O projeto de pesquisa, que pode ser visto na íntegra por aqui [antes de clicar e ler, considere que todo projeto não passa disso, um projeto, e tente assim desconsiderar algumas inocências típicas de projeções], consiste da produção de um livro-reportagem centrado na observação/entrevista com o pessoal do Teatro para Alguém recheado com outras entrevistas e mais pesquisas bibliográficas. Na medida do possível, publicarei todas as entrevistas na íntegra por aqui, em texto e áudio (possivelmente em vídeo), assim como os fichamentos que realizarei durante estes seis meses de pesquisa. A ideia é disponibilizar no blog todo o material de pesquisa, bem como impressões no calor da hora e aportes de quem quiser ajudar, porque esse projeto, afinal de contas, tem financiamento público, e pra mim é uma obrigação e um prazer torná-lo o mais transparente e aberto possível.

Alguns podem perguntar o porquê do “teatralidade” em vez do teatro.
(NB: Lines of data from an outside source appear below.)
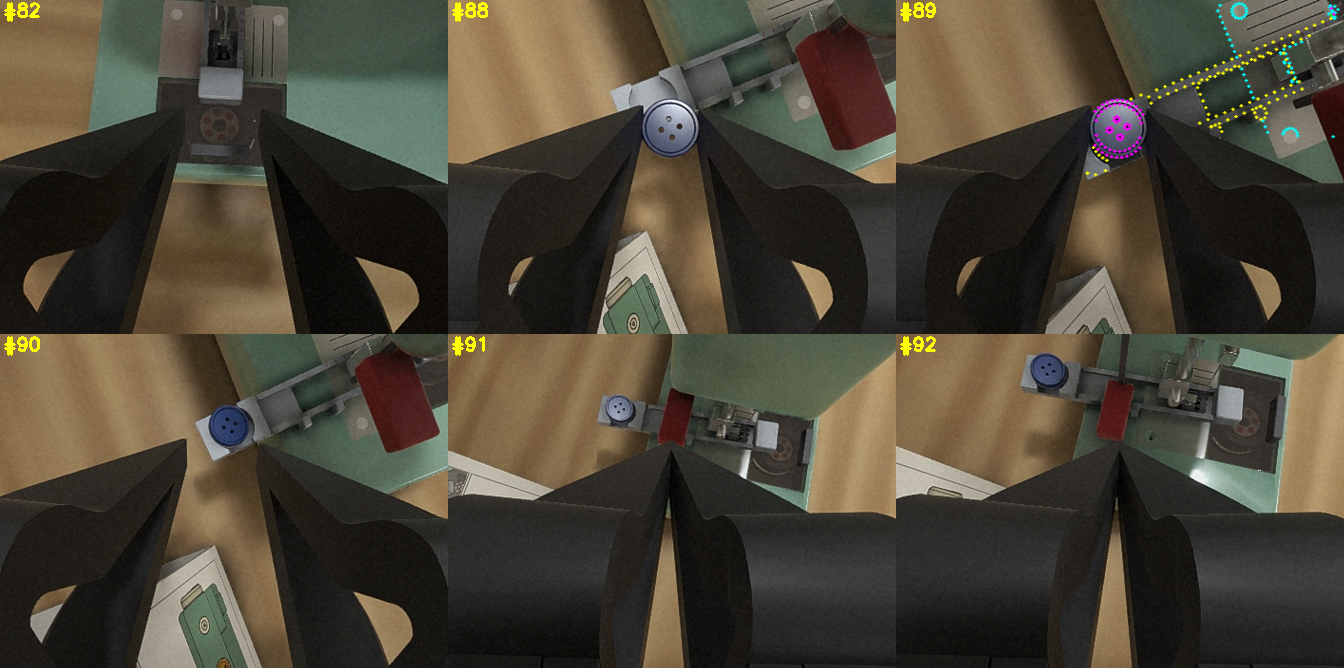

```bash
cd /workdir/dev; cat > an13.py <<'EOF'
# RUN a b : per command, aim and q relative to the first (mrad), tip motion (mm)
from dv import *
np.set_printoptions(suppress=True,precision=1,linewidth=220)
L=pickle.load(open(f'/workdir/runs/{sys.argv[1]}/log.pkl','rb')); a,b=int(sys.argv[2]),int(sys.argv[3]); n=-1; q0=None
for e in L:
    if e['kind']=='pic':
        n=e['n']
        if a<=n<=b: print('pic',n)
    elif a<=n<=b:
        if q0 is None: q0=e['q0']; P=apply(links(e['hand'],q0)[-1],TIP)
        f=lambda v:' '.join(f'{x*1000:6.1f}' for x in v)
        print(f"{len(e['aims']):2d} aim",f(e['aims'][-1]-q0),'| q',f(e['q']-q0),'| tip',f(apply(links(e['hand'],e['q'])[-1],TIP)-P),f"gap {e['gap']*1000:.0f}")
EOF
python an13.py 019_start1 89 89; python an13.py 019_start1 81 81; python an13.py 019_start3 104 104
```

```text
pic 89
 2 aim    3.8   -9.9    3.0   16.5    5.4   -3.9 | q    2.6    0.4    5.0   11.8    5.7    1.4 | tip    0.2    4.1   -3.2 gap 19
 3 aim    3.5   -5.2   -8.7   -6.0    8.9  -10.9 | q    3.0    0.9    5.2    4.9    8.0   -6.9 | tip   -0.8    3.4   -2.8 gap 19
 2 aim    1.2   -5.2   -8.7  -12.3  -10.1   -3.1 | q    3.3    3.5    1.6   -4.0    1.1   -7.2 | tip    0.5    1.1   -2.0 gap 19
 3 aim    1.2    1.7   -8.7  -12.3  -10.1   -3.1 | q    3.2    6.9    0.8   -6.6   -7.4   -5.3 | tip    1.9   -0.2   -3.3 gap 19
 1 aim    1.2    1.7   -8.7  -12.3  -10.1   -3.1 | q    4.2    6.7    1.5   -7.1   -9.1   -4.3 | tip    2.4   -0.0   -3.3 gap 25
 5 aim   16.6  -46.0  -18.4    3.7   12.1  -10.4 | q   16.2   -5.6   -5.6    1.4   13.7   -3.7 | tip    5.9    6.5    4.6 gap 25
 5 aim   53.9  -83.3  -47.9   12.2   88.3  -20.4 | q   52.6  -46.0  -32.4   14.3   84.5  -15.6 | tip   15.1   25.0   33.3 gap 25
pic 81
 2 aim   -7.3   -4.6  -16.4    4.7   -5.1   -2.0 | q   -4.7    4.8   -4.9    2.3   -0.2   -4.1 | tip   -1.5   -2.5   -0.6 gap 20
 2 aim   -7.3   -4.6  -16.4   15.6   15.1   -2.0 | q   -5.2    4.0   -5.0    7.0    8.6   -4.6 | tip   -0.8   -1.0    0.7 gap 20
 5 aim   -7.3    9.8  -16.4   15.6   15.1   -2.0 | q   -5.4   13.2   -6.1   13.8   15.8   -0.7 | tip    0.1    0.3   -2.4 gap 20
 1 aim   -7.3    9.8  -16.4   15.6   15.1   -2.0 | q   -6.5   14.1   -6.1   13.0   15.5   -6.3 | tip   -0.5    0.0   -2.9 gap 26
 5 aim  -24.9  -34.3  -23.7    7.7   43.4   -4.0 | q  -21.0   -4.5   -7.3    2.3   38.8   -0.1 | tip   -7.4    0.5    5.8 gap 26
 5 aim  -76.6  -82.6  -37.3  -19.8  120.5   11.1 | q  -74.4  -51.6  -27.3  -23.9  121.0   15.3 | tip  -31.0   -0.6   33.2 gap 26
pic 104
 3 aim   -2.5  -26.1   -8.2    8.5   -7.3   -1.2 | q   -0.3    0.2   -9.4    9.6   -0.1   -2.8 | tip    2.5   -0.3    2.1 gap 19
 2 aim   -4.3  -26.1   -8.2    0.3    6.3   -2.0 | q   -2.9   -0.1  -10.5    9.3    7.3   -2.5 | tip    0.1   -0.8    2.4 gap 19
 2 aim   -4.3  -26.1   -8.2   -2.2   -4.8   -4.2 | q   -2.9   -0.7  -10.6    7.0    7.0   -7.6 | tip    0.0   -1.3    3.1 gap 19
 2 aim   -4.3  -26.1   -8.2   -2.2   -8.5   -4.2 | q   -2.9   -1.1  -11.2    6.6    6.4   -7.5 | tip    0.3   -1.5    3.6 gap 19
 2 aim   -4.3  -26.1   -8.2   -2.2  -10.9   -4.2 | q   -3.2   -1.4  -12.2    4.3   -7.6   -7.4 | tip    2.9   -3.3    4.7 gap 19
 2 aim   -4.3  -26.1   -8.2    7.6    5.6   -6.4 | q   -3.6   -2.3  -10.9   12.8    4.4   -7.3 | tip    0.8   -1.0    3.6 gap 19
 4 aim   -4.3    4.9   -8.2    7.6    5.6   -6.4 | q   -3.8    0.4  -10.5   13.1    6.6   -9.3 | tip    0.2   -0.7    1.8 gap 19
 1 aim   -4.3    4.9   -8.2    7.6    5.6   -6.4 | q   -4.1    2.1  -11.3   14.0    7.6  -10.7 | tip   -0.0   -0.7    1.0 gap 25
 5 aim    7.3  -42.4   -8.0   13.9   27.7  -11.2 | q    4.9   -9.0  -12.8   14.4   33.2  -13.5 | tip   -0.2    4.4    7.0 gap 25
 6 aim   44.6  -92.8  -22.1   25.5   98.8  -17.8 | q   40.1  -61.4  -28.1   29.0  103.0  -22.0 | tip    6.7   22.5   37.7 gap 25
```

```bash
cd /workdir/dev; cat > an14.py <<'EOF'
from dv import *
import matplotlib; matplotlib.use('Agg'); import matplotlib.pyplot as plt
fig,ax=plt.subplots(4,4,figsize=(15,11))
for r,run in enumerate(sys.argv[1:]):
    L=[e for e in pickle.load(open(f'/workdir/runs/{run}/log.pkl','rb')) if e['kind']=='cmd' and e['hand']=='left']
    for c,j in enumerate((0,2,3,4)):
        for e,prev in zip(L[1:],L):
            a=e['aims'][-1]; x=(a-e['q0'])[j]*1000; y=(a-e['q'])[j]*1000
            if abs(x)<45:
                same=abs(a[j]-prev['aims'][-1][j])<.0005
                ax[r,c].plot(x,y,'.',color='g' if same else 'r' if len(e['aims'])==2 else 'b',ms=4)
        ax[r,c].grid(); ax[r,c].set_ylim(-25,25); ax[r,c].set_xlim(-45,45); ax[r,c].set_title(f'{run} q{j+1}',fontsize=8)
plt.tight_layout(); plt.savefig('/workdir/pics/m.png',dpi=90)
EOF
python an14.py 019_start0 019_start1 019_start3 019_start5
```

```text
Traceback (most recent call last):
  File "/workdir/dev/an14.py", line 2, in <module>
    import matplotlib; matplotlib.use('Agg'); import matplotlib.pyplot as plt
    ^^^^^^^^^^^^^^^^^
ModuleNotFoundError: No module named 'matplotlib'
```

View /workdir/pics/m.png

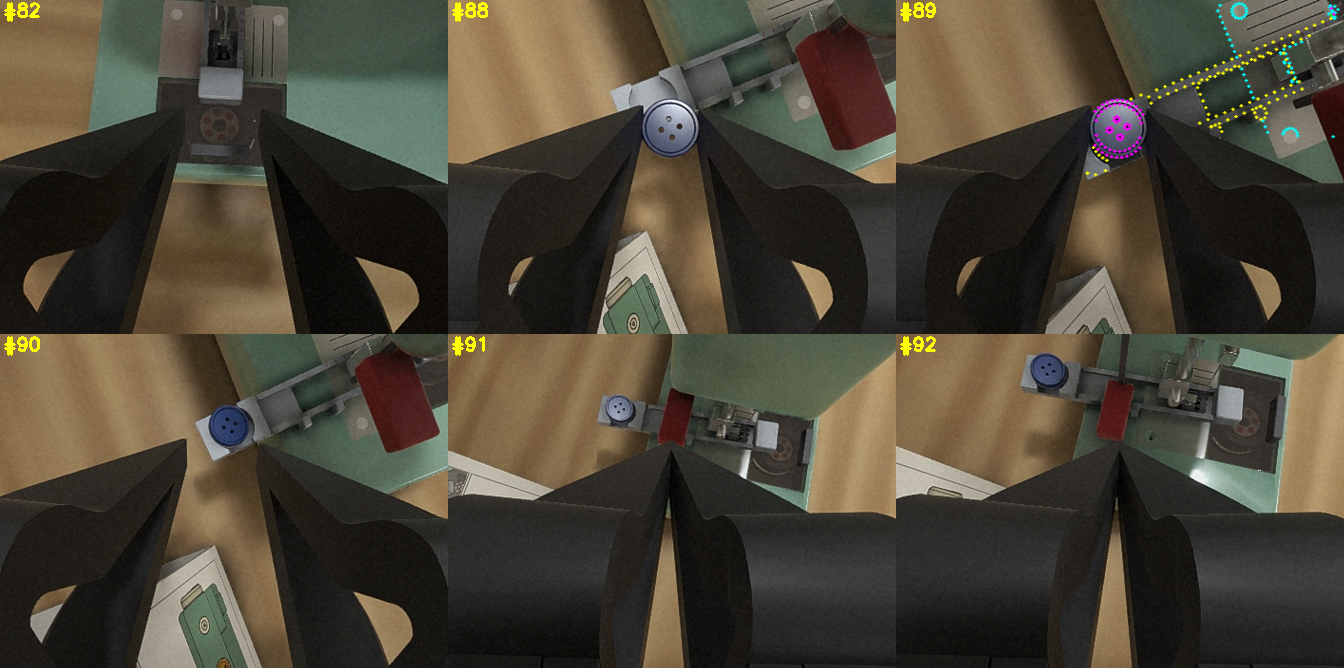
A questão é que o que sempre caracterizou o fazer teatral, desde os primórdios tempos da Grécia Antiga até hoje, é a questão da presença, do efêmero, do aqui e agora, e não do depois. Por conta disso, o termo “teatralidade” talvez seja mais correto do que “teatro”, já que muitos não consideram teatro aquilo que, por exemplo, é feito no Teatro para Alguém.

Mas outros podem perguntar: se não é teatro, é o quê? É justamente essa pergunta que motiva esta pesquisa. Continue por aqui que, provavelmente, até o fim de julho de 2011 você terá algumas respostas.